Patching or updating a program sets its age counter to 0.
Uncracked/corppatched programs are ALWAYS up to date. Thats the benefit of buying it legitimately. Additionally, uncracked programs can just be upgraded with Options from their licenser's store - the same method used to deliver updates can be used to buy extensions to stuff you already own.
Technomancers echoes don't enter into this minigame. (If they did, they would always claim the bonus since echoes are always up to date, and they don't need the bonus.)

What this means is that people CAN run cracked and spammed versions of software (like today), but people with the most bleeding edge tools are going to burn right through it.
Suddenly running outdated stealthware is a lot scarier, and running old combatware on your drones makes them predictable - and easier prey for a meaner foe.
Essentially, though, it delinks the quality of a program and the outdatedness of it.

Things under consideration:
A multiuser Option for Copy Protected programs(does not take an option slot). rated 1-6, common use, lets a given program be Running more than once. Essentially, you can pay to relax the copy protection protocols on a piece of software if, say, you want to give a copy to an agent without having to buy a program twice. (may price it as hacking option, just because common use is so cheap). Other considerations: May adjust price of pirated stuff back down to compensate.

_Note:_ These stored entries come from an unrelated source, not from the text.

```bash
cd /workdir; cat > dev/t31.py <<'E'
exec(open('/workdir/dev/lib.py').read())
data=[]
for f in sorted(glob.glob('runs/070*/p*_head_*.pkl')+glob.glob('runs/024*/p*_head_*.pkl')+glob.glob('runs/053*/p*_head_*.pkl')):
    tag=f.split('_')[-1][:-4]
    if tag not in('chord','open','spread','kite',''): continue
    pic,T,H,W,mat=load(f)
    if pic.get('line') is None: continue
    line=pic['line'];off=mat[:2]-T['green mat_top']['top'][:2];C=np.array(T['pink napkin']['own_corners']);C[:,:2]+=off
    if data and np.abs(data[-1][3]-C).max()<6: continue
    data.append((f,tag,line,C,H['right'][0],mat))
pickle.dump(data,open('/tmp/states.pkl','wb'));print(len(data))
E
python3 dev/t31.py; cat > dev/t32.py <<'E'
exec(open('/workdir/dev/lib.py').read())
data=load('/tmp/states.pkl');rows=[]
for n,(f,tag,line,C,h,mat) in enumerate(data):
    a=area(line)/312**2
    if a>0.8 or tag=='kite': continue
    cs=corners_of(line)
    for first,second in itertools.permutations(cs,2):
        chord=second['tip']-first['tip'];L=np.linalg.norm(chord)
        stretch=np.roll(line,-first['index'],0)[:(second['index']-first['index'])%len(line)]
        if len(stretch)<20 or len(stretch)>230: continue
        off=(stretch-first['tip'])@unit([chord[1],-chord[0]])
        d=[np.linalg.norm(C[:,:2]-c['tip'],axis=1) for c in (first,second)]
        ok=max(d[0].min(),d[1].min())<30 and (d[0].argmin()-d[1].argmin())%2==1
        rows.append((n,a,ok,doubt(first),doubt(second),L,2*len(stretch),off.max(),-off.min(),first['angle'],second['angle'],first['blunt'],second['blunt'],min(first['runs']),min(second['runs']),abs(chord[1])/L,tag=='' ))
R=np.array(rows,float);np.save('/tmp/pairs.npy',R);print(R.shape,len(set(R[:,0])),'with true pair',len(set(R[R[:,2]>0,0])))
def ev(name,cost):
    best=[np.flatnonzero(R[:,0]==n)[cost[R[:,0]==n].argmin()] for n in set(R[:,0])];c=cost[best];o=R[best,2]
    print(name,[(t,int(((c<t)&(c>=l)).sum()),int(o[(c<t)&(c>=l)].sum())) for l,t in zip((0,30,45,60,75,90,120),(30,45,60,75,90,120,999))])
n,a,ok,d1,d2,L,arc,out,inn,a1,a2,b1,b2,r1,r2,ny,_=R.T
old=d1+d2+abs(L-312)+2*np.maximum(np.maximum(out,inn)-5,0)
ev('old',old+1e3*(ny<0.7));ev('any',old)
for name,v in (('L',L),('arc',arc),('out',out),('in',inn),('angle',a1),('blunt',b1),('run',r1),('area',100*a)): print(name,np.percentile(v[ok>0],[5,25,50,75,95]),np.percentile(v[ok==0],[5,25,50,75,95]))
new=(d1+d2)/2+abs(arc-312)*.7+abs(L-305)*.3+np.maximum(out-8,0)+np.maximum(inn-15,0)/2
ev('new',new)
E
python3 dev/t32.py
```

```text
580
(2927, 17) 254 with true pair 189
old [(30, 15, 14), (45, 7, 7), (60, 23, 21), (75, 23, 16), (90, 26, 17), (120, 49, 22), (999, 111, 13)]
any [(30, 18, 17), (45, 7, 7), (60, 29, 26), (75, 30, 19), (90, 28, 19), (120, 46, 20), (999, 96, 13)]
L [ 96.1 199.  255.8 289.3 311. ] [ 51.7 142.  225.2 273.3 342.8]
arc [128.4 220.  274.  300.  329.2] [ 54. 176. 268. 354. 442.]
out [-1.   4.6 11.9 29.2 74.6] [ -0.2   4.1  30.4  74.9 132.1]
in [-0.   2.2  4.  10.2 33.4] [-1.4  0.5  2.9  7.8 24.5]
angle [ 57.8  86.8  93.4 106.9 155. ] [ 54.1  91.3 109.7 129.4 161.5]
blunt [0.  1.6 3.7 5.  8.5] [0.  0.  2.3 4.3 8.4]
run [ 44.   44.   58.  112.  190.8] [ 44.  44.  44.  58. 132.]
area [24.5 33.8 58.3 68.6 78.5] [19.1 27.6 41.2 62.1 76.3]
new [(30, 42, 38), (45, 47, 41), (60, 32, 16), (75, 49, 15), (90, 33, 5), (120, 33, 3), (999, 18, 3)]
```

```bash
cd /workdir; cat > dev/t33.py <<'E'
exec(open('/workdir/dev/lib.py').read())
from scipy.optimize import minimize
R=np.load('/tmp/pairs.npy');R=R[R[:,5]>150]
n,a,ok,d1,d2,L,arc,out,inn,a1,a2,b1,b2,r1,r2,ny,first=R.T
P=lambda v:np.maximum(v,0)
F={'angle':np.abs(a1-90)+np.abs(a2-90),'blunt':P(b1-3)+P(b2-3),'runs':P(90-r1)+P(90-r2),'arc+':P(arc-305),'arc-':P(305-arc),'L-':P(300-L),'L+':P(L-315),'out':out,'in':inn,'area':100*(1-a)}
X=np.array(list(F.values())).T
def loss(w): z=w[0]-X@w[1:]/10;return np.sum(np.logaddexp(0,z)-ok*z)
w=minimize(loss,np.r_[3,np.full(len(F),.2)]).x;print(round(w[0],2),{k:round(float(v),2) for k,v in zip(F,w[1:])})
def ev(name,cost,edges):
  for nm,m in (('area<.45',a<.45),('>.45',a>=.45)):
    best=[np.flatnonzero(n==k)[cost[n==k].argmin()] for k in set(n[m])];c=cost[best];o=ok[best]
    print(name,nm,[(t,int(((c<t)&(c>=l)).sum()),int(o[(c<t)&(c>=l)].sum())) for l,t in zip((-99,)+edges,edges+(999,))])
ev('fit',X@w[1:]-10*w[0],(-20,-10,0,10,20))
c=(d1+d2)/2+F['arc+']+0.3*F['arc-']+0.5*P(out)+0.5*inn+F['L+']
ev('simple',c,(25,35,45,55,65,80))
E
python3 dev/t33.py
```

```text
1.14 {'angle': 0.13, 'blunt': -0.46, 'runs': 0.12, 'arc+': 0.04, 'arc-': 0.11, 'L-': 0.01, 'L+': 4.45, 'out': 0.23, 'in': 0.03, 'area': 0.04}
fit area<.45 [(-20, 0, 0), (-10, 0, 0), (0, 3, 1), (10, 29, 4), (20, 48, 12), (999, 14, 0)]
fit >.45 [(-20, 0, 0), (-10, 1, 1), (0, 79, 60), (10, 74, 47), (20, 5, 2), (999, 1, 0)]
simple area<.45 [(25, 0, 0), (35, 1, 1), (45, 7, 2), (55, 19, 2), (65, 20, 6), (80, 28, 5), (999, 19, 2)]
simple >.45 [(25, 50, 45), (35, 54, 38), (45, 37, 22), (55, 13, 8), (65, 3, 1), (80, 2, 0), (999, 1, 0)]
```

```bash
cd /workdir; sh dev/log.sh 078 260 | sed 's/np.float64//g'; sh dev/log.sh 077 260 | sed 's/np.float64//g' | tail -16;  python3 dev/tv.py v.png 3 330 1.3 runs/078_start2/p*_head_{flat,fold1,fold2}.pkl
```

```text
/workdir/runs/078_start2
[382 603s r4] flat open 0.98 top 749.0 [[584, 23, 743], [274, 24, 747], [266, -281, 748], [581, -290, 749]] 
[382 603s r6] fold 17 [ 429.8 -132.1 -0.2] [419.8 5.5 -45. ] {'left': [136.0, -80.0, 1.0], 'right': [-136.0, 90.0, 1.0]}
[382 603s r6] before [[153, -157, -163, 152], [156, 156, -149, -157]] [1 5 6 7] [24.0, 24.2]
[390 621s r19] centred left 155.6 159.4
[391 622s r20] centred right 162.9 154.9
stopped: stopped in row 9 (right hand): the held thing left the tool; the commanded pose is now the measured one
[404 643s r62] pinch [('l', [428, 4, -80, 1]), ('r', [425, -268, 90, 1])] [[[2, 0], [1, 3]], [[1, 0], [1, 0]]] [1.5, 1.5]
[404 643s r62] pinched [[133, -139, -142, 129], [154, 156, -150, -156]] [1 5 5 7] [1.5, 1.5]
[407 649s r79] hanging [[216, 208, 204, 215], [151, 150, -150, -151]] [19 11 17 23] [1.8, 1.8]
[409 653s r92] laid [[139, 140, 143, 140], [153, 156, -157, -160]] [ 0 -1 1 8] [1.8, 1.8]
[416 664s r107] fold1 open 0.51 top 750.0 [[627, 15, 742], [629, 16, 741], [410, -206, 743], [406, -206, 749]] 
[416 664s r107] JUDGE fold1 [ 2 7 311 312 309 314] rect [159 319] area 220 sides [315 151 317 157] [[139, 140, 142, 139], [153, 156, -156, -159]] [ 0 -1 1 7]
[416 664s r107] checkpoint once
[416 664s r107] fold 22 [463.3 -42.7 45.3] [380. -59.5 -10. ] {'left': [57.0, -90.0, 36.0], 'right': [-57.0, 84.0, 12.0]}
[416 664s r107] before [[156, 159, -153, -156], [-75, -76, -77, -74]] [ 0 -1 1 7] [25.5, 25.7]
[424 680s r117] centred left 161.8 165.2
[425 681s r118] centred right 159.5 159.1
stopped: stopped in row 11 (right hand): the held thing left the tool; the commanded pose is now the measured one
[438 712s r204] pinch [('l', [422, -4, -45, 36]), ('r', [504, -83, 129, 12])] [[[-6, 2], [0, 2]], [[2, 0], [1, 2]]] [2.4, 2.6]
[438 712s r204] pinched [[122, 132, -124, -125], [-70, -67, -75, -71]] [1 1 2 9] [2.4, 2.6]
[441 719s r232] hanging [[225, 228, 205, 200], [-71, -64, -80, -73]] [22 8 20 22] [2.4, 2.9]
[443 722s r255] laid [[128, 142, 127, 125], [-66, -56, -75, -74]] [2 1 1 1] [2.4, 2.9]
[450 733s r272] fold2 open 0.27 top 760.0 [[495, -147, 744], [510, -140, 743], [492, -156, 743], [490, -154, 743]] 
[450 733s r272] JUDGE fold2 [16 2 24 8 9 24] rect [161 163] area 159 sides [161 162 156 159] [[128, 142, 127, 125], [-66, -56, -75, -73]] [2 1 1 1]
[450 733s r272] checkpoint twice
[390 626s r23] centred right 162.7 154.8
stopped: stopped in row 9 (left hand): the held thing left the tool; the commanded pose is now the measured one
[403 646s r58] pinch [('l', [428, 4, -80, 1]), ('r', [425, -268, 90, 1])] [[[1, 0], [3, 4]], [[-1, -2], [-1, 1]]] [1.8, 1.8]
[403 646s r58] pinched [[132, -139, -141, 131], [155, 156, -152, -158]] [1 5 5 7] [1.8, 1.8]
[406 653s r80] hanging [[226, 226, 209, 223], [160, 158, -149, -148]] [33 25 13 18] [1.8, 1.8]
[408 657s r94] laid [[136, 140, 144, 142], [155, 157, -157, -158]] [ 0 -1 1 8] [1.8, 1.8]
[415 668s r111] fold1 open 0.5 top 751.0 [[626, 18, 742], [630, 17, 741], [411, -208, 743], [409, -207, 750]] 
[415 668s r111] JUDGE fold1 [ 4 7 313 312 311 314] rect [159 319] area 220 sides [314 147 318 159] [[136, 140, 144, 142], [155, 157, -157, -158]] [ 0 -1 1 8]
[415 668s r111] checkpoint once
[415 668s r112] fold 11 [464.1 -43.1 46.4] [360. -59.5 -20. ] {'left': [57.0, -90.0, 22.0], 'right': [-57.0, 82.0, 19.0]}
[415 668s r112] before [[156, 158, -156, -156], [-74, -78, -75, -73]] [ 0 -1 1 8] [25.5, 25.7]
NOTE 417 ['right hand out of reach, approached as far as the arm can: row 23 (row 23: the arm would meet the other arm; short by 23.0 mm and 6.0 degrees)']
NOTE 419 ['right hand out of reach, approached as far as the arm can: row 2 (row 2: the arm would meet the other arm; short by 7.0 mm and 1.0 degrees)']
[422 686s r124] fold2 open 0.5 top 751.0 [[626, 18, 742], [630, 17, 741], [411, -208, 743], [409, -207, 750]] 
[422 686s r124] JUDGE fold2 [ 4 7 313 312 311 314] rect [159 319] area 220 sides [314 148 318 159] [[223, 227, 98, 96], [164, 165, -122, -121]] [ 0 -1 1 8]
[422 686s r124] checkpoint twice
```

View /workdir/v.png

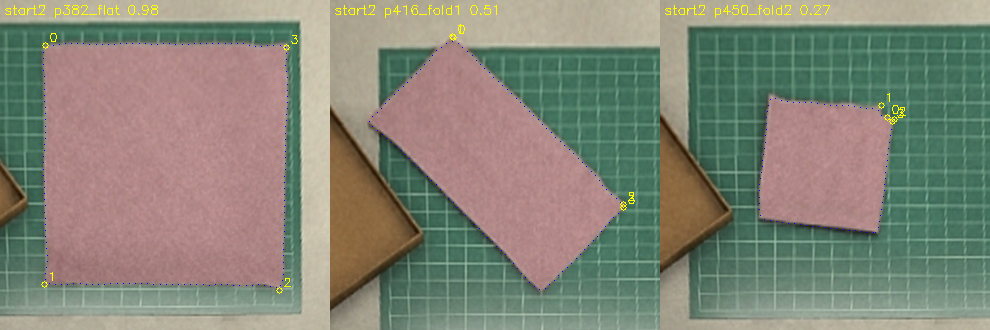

Thoughts? I need some second opinions here. What I want to do is : Not deal with degredation, but make the theme it uses somewhat relevant without being a headache, as well as cutting down on the cheese of pirated/cracked software in general, and also by making uncracked/official software better and also less of a hastle. (getting rid of Registration entirely gets rid of the retarded datatrail problem the whole system introduces in the first place)

Also:
The easiest way to use Logic+Skill Program=limit fairly without screwing technomancers is to let them use the old system, btw. So a hacker does logic+hacking, while a technomancer has the extra option to swap the program in for the stat.(or the skill, i forget which) Which makes complex forms worth taking, as they are both dice and hit limits.